A batch of internal emails showing that the New York Fed, at the time led by current Treasury Secretary Timothy Geithner, urged AIG to conceal certain terms of the company's bailout from the public is fueling a new round of anger from lawmakers.
The House Oversight Committee has set its sights on Geithner and has invited him to testify on the AIG scandal in the coming weeks, the Associated Press reports. But White House spokesman Robert Gibbs said that Geithner, who he said "was not involved" in the emails, still has President Obama's full confidence.
The emails show that after the government agreed to pay banks 100 cents on the dollar for their contracts with AIG -- despite the insurer's efforts at the time to negotiate the amount down -- New York Fed officials encouraged AIG to withhold references to the payments in regulatory filings.
Chief among Geithner's detractors, The Business Insider's Henry Blodget wrote that Geithner mismanaged the financial crisis by directing "the most appalling corporate bailout in U.S. history," consistently yielding to Wall Street first and failing to extract from companies key gains for taxpayers -- like increased lending. And for these errors, even if he worked with the best intentions, Secretary Geithner "must go," says Blodget:
Geithner must go not just because of the emails showing that his New York Fed ordered AIG to keep details of the bailout secret, but because of many other decisions and policies he has championed in the past two years.
These decisions and policies have consistently put the interests of Wall Street ahead of the interests of the taxpayer, and they have undermined the public's confidence in the government at a time when the country needs it the most.
The revelations about the New York Fed's attempts to shield the public from aspects of the AIG bailout also provoked criticism from several Congressmen. Rep. Darrell Issa, the ranking member of the House Oversight and Government Reform Committee, implored Geithner to testify to the committee about his involvement in the matter. It's unclear whether Geithner was aware of the Fed's instructions to obscure the payments, but according to Issa he's implicated either way:
"Inadvertent reporting errors are one thing. Directing a bailed-out company to withhold crucial information from a government agency in order to keep the American public in the dark is another.

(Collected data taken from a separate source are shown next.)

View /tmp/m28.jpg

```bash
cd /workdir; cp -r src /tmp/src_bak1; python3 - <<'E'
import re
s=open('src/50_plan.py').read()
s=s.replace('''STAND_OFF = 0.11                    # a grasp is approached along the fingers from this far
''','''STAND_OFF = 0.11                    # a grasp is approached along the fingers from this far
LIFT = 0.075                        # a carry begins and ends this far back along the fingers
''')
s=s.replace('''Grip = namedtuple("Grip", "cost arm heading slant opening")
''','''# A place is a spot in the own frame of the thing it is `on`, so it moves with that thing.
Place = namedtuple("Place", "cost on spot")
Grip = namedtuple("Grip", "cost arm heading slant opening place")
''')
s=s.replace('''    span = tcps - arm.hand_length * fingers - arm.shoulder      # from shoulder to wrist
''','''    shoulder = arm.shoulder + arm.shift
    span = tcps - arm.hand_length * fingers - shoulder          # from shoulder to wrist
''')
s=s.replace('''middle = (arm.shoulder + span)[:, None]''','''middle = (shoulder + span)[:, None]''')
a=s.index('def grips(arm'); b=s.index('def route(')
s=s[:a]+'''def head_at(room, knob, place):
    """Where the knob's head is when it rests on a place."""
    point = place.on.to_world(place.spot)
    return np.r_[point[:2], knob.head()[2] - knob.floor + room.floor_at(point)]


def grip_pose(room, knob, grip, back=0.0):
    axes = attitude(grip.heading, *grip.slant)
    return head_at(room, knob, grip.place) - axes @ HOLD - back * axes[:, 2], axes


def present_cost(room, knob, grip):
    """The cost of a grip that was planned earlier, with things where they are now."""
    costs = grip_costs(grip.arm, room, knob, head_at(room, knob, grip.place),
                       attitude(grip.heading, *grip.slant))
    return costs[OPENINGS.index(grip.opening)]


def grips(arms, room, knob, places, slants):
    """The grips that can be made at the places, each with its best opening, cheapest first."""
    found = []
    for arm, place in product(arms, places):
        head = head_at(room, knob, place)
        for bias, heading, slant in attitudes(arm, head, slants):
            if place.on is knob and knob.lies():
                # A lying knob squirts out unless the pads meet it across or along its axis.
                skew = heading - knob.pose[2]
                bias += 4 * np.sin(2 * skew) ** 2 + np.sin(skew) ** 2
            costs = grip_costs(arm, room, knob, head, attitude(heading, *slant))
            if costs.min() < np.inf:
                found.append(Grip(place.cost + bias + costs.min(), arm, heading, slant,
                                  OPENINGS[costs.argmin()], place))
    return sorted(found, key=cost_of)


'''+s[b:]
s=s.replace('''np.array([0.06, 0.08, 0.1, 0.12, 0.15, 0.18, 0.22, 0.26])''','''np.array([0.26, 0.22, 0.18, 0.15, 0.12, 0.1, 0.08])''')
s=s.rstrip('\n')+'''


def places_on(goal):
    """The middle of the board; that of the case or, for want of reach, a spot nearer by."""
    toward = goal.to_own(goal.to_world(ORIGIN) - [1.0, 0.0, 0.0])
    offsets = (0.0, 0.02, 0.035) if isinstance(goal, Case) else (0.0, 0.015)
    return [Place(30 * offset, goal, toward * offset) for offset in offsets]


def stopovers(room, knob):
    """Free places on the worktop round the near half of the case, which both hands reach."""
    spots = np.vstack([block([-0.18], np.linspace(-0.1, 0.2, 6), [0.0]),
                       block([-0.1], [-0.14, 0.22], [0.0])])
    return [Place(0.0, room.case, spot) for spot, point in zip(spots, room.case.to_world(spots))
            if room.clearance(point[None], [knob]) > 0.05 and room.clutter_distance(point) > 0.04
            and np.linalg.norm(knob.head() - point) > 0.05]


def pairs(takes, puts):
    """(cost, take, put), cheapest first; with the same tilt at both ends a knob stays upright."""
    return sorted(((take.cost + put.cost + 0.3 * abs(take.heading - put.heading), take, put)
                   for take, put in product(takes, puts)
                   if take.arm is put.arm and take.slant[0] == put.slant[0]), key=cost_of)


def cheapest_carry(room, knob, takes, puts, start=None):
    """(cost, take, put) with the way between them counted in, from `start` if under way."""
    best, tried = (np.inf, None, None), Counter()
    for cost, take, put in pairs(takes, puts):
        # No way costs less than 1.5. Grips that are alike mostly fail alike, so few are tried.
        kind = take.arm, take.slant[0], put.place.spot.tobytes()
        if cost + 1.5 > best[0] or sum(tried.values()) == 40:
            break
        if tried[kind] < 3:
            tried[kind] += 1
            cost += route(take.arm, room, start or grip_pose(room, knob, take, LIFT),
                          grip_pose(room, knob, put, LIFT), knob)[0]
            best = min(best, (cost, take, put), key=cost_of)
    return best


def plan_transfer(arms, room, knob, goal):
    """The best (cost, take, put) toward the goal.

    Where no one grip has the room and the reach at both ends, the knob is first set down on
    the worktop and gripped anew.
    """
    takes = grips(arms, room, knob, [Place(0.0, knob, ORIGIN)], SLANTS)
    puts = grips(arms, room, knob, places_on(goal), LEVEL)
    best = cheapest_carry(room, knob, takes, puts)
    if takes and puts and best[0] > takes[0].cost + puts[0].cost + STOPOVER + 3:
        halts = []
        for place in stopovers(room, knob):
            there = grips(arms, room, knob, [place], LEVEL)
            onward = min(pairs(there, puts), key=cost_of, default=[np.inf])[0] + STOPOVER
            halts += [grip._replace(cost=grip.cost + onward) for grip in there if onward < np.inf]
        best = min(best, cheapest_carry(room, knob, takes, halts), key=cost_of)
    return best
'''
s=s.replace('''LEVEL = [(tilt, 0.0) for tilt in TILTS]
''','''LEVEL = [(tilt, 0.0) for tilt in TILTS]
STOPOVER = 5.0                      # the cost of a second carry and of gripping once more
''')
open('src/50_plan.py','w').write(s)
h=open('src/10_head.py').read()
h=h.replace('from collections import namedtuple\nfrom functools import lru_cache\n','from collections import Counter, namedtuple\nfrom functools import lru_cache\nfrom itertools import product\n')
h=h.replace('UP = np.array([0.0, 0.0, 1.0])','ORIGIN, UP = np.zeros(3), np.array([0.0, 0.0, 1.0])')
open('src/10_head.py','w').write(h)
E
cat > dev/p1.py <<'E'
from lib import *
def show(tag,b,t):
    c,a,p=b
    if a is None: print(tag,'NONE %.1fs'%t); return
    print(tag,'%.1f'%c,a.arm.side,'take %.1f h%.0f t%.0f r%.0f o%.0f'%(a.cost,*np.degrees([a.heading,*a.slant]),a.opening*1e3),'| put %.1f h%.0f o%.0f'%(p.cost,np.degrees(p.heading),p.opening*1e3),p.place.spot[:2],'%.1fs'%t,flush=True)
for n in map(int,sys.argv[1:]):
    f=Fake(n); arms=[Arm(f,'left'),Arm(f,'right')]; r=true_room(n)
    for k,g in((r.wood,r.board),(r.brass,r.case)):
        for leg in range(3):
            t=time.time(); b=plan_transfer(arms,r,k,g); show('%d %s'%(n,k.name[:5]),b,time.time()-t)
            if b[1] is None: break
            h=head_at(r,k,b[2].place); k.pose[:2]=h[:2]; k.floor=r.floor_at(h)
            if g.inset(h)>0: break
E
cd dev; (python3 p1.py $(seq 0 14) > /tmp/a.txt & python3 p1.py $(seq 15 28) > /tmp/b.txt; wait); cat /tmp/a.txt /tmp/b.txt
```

Whether or not the United States Treasury Secretary was directly implicated in the scheme is a key question. Either he didn't know and he was negligent or he did know and presided over a blatant attempt to withhold information from the American people."
Issa was joined in his calls for an investigation by Rep. Barney Frank, who called the Fed's actions "troubling" and fellow Congressman and House Oversight member Rep. Elijah Cummings, who called Geithner's appearance before Congress "critical":
"It is essential to know what knowledge or involvement now-Secretary of the Treasury Geithner had in the decisions made by New York Fed officials to exclude information" from AIG's regulatory filings, Cummings wrote yesterday to committee Chairman Edolphus Towns, a New York Democrat.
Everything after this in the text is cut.